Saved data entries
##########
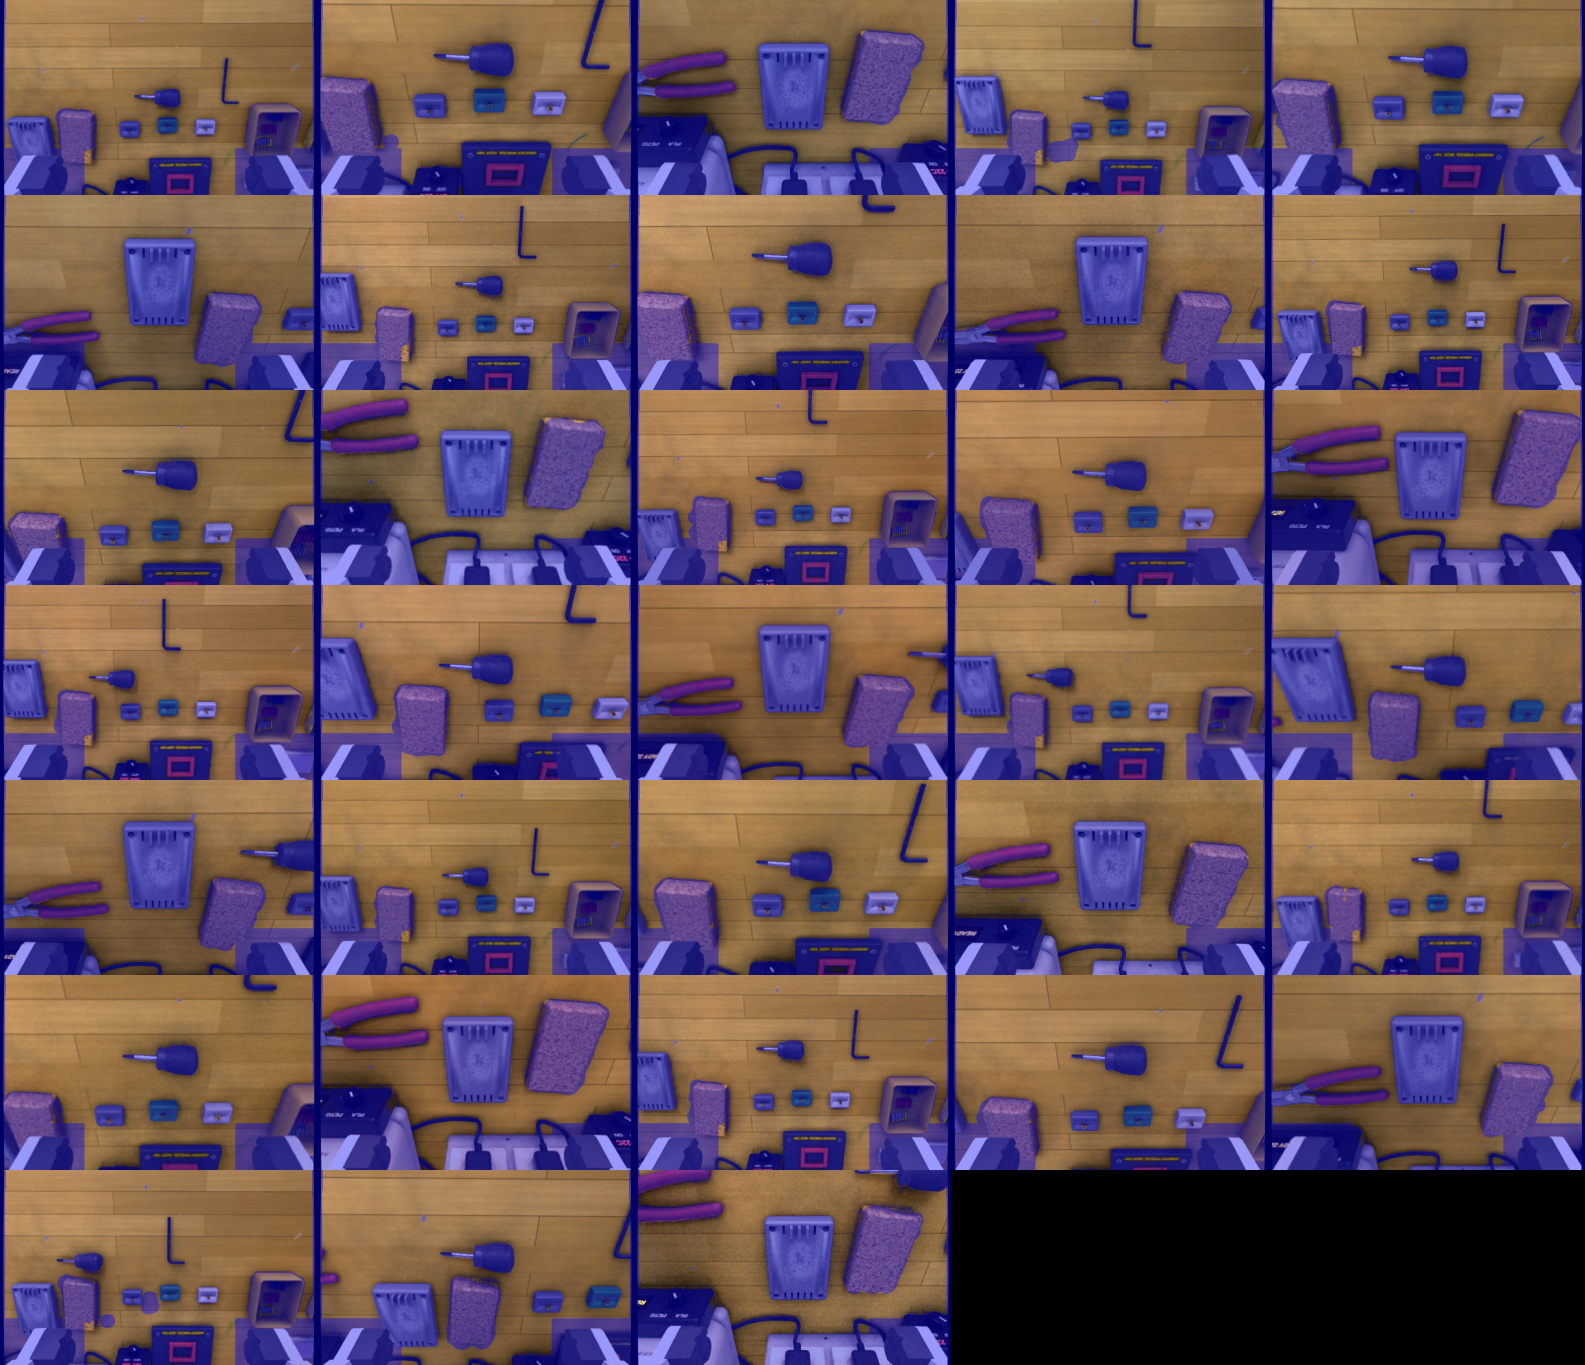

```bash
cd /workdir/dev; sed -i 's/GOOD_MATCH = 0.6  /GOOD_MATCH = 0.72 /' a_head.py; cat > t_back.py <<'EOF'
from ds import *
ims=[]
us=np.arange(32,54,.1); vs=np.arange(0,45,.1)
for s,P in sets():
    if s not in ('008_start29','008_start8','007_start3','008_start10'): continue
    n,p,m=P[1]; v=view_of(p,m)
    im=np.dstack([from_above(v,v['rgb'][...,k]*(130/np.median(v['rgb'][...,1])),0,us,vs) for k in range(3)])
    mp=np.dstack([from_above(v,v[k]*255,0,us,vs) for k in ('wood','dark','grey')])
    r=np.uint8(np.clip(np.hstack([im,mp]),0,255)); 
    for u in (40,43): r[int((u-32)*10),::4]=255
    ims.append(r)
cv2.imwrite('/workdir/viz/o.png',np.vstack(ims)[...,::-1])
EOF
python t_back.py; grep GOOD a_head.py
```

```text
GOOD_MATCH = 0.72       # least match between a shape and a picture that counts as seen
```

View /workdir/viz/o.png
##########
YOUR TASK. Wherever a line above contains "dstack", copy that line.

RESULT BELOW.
    im=np.dstack([from_above(v,v['rgb'][...,k]*(130/np.median(v['rgb'][...,1])),0,us,vs) for k in range(3)])
    mp=np.dstack([from_above(v,v[k]*255,0,us,vs) for k in ('wood','dark','grey')])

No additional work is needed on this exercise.